On this point, Lehmann-Richter/Wobst explains that the association must ensure, when using, sharing, or exploiting an employee invention, that no third-party rights (e.g., patents, registered designs, or trademarks) are infringed. In cases of culpable or negligent infringement, injunctive relief and damages may be asserted against the condominium association and, in individual cases, against individual acting owners, especially advisory board members or the administrator. Therefore, it is advisable to conduct a comprehensive legal review prior to commercial exploitation and to inform all members of potential risks.

Can condominium owners demand the waiver of an employee invention?

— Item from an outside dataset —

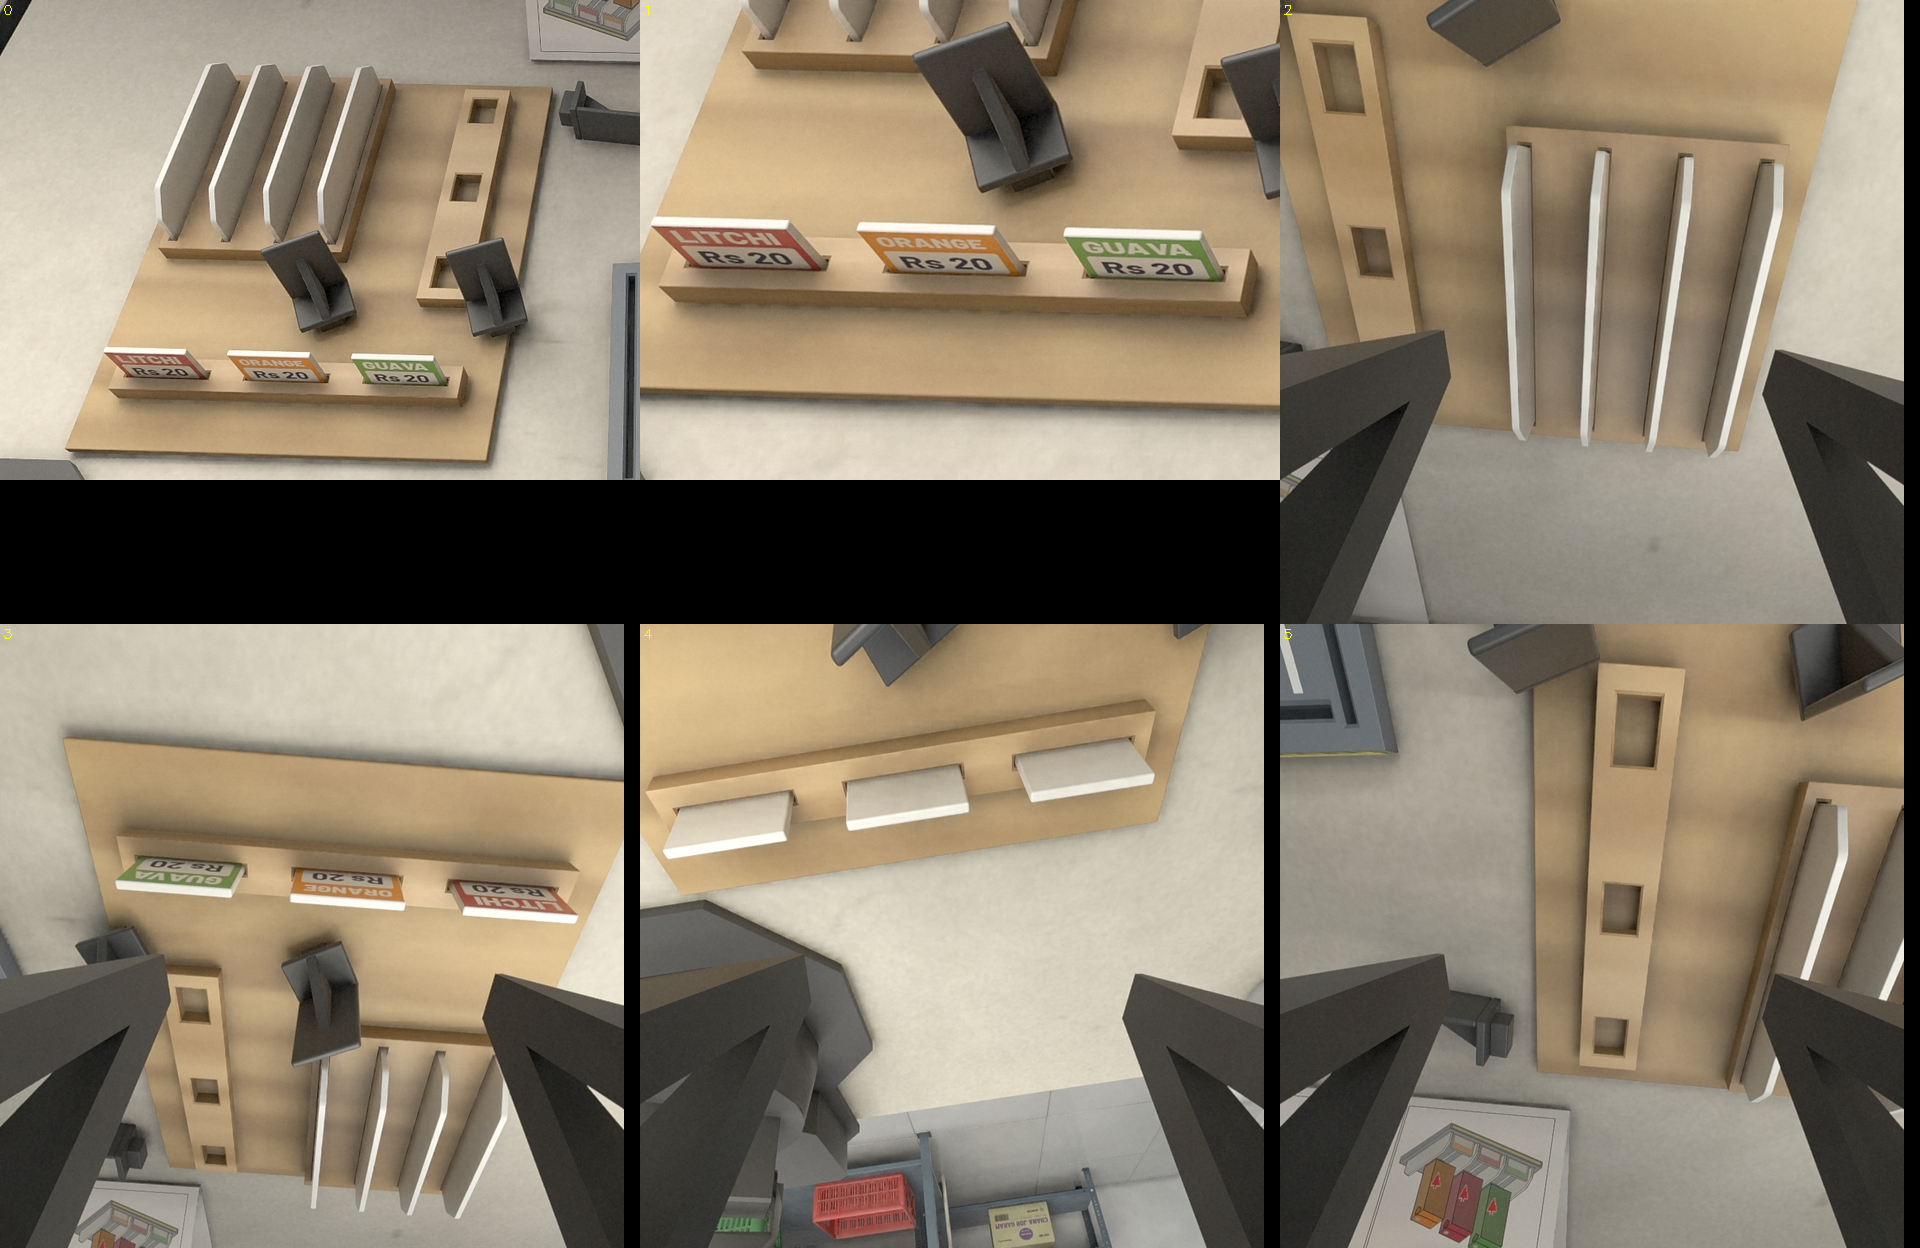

Waiving an employee invention in the common property is a far-reaching act that cannot be enforced by individual owners. According to Lehmann-Richter/Wobst, a formal resolution by the association is required, which may need to be unanimous, especially if assets are involved. An individual owner may only demand waiver if he or she would otherwise suffer serious, unacceptable disadvantages, which must be proven in each case. Otherwise, the majority principle applies, but minority rights must be observed and the right to proper management must always be ensured.

How are disputes between condominium owners regarding distribution of income from the employee invention resolved?

Disputes about the remittance or distribution of proceeds from an employee invention are generally resolved through a resolution action before the competent local court (condominium matter). Lehmann-Richter/Wobst recommends compliance with out-of-court dispute resolution, such as mediation or intervention by the administrator, before legal proceedings are initiated. The interpretation of the community agreement, the partition declaration, and any special regulations is always decisive. In cases of uncertainty, the court will ultimately decide, taking into account the principles of condominium law and proper management.